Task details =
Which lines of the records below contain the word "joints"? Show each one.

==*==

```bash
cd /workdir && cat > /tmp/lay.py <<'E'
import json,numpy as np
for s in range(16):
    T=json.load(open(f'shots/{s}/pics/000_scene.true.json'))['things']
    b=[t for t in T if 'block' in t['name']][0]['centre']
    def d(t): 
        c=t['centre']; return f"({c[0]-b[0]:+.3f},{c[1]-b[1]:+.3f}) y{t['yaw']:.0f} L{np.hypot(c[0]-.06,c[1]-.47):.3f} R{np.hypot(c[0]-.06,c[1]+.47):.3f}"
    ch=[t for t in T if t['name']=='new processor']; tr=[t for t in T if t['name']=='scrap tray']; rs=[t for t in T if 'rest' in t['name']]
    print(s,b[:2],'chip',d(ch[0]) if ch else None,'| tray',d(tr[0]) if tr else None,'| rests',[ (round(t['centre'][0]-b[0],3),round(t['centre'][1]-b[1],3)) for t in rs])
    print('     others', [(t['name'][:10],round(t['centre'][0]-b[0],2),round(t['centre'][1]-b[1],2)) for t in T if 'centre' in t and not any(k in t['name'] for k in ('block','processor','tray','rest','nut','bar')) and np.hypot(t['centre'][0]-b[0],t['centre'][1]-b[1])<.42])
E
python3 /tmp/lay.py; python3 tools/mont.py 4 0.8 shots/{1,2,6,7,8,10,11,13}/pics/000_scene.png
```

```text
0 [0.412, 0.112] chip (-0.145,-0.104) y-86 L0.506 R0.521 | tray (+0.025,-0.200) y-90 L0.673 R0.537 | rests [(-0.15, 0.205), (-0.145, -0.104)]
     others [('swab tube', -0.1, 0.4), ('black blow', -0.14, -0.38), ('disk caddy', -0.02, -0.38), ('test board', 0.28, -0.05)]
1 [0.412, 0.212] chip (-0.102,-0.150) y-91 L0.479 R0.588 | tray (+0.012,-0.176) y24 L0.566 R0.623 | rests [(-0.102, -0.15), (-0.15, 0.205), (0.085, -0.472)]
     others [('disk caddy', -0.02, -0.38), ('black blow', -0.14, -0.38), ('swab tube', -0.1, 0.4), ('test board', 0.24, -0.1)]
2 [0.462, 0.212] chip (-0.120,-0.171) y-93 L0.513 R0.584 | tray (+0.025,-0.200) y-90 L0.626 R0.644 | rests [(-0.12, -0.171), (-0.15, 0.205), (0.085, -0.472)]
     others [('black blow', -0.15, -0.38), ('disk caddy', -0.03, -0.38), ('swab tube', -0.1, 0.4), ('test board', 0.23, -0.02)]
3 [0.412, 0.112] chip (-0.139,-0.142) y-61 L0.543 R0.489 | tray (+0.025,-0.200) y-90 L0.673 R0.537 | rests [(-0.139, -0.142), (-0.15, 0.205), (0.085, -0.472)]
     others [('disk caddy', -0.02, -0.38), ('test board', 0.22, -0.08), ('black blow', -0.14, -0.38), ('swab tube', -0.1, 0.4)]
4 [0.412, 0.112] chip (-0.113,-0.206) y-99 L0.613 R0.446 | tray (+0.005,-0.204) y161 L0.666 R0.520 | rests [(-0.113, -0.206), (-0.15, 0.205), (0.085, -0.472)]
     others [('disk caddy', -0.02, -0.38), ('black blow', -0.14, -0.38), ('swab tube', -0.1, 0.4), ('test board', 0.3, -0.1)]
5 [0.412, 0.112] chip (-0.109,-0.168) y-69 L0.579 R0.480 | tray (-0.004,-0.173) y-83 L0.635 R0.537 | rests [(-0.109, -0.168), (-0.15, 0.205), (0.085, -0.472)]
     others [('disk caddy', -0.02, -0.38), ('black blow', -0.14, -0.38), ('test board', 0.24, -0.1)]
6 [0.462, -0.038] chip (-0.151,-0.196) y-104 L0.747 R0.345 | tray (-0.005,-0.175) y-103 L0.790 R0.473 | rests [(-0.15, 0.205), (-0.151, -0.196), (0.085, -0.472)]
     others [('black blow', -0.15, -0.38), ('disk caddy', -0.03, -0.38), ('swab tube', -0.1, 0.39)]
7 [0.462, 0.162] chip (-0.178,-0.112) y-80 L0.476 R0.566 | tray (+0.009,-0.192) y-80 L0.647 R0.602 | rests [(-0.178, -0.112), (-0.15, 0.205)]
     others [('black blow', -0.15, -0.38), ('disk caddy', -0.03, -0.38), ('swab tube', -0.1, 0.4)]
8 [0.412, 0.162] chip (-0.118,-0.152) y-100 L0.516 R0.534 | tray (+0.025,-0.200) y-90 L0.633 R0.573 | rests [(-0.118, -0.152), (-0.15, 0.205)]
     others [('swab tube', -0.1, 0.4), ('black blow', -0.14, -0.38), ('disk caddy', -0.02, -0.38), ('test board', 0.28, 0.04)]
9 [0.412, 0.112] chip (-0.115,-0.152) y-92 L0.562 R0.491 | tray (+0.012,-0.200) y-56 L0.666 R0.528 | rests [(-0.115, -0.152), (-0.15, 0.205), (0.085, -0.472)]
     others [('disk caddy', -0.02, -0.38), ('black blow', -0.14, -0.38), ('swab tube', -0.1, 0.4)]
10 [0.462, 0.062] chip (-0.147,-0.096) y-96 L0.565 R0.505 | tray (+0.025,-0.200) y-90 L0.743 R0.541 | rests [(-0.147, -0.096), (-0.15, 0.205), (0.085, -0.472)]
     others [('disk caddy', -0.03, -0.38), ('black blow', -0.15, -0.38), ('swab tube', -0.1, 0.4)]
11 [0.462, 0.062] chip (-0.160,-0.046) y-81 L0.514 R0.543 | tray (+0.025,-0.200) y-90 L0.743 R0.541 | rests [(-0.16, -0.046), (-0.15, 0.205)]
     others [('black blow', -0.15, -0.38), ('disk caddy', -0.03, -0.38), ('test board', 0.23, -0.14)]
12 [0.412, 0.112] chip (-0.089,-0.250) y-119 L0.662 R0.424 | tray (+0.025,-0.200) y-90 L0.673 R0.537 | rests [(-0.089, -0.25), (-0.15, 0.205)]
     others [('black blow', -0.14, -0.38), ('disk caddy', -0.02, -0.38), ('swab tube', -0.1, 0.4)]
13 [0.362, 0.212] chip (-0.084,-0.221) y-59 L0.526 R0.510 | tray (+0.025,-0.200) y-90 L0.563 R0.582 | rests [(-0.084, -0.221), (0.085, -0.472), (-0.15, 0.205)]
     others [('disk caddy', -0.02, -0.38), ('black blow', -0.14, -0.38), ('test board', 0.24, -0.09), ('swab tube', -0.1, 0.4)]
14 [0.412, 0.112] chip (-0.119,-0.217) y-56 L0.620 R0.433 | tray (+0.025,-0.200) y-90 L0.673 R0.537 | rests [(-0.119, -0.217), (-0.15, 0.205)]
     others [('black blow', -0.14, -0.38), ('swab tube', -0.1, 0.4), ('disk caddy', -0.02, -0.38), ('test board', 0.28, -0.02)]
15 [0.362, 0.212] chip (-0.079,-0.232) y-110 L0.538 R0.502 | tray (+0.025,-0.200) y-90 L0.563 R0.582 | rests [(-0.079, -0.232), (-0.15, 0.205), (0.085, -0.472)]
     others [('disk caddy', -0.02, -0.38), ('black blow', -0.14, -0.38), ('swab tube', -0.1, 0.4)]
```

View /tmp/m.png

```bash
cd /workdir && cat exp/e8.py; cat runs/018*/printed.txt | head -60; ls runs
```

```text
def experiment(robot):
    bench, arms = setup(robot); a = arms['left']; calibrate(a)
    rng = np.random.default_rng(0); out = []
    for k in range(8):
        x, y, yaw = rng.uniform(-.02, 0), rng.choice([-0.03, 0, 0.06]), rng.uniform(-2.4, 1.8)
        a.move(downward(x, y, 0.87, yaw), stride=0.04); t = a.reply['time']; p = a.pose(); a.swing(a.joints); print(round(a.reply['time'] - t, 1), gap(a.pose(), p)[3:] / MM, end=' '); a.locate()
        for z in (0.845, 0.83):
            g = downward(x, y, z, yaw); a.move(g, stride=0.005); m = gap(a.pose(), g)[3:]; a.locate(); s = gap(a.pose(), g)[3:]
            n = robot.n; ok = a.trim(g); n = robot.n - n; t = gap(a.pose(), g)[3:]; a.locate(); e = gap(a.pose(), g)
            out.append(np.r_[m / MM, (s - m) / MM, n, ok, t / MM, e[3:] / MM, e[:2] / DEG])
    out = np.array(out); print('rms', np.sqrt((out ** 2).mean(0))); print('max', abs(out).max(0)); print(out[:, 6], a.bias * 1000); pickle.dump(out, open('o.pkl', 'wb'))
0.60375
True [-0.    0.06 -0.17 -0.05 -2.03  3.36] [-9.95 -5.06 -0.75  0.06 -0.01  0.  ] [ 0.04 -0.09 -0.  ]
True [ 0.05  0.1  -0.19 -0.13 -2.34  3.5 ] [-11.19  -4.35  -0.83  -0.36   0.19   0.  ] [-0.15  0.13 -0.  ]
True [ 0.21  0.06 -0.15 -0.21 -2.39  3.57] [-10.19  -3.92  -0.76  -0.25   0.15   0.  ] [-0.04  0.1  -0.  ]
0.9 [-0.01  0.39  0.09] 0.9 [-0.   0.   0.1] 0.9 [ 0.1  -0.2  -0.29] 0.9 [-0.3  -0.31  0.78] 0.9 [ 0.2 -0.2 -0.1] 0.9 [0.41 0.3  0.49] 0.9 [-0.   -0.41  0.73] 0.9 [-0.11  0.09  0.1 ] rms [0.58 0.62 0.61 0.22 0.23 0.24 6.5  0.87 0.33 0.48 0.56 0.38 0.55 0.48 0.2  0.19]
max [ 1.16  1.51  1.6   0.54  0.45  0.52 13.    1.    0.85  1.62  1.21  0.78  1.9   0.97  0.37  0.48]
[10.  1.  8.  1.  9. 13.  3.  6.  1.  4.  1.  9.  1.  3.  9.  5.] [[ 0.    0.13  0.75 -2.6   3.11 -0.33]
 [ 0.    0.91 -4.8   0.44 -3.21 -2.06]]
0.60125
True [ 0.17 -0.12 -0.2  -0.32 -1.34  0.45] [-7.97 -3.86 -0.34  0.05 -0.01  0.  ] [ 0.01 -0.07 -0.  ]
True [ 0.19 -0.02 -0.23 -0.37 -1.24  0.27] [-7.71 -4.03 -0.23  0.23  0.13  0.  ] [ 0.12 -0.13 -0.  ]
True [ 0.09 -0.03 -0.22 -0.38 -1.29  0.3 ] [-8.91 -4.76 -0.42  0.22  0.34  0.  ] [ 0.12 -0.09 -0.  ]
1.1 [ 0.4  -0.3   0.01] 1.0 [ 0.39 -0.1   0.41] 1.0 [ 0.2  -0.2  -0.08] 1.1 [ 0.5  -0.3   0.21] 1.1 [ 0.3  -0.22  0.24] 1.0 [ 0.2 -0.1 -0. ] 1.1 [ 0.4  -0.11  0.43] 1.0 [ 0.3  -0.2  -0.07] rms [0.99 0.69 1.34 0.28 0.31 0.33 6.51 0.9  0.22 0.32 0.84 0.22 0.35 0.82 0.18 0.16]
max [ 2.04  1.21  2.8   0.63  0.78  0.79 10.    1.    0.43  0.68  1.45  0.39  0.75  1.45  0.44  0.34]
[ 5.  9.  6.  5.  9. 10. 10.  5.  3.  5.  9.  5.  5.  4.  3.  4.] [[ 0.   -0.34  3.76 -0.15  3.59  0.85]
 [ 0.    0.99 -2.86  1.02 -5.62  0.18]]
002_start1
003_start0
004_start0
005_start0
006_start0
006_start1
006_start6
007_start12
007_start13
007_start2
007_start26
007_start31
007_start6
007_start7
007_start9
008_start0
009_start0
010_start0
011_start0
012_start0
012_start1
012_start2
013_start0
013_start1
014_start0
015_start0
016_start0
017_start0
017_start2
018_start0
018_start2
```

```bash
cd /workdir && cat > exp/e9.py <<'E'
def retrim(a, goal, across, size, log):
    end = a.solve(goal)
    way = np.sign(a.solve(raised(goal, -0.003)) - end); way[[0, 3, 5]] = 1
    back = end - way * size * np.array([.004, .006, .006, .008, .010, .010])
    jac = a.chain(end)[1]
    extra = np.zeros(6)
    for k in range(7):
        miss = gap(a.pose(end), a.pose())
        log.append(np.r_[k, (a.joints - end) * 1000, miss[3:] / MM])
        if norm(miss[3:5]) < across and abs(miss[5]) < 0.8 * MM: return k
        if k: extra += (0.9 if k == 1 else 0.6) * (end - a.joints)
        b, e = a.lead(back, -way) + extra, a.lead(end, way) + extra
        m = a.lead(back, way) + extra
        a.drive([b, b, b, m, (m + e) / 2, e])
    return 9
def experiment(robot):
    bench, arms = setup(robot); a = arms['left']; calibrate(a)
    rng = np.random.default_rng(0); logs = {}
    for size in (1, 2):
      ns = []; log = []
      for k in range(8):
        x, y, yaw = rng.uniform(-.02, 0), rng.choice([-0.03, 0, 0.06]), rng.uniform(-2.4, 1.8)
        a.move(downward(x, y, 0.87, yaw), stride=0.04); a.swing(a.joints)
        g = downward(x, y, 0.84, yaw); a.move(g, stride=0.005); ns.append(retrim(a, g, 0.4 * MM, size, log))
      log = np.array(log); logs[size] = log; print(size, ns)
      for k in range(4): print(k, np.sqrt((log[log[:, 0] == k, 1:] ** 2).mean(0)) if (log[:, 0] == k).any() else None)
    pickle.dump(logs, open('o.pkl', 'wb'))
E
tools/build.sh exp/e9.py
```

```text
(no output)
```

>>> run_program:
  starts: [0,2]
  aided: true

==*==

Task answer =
        a.move(downward(x, y, 0.87, yaw), stride=0.04); t = a.reply['time']; p = a.pose(); a.swing(a.joints); print(round(a.reply['time'] - t, 1), gap(a.pose(), p)[3:] / MM, end=' '); a.locate()
        log.append(np.r_[k, (a.joints - end) * 1000, miss[3:] / MM])
        if k: extra += (0.9 if k == 1 else 0.6) * (end - a.joints)
        a.move(downward(x, y, 0.87, yaw), stride=0.04); a.swing(a.joints)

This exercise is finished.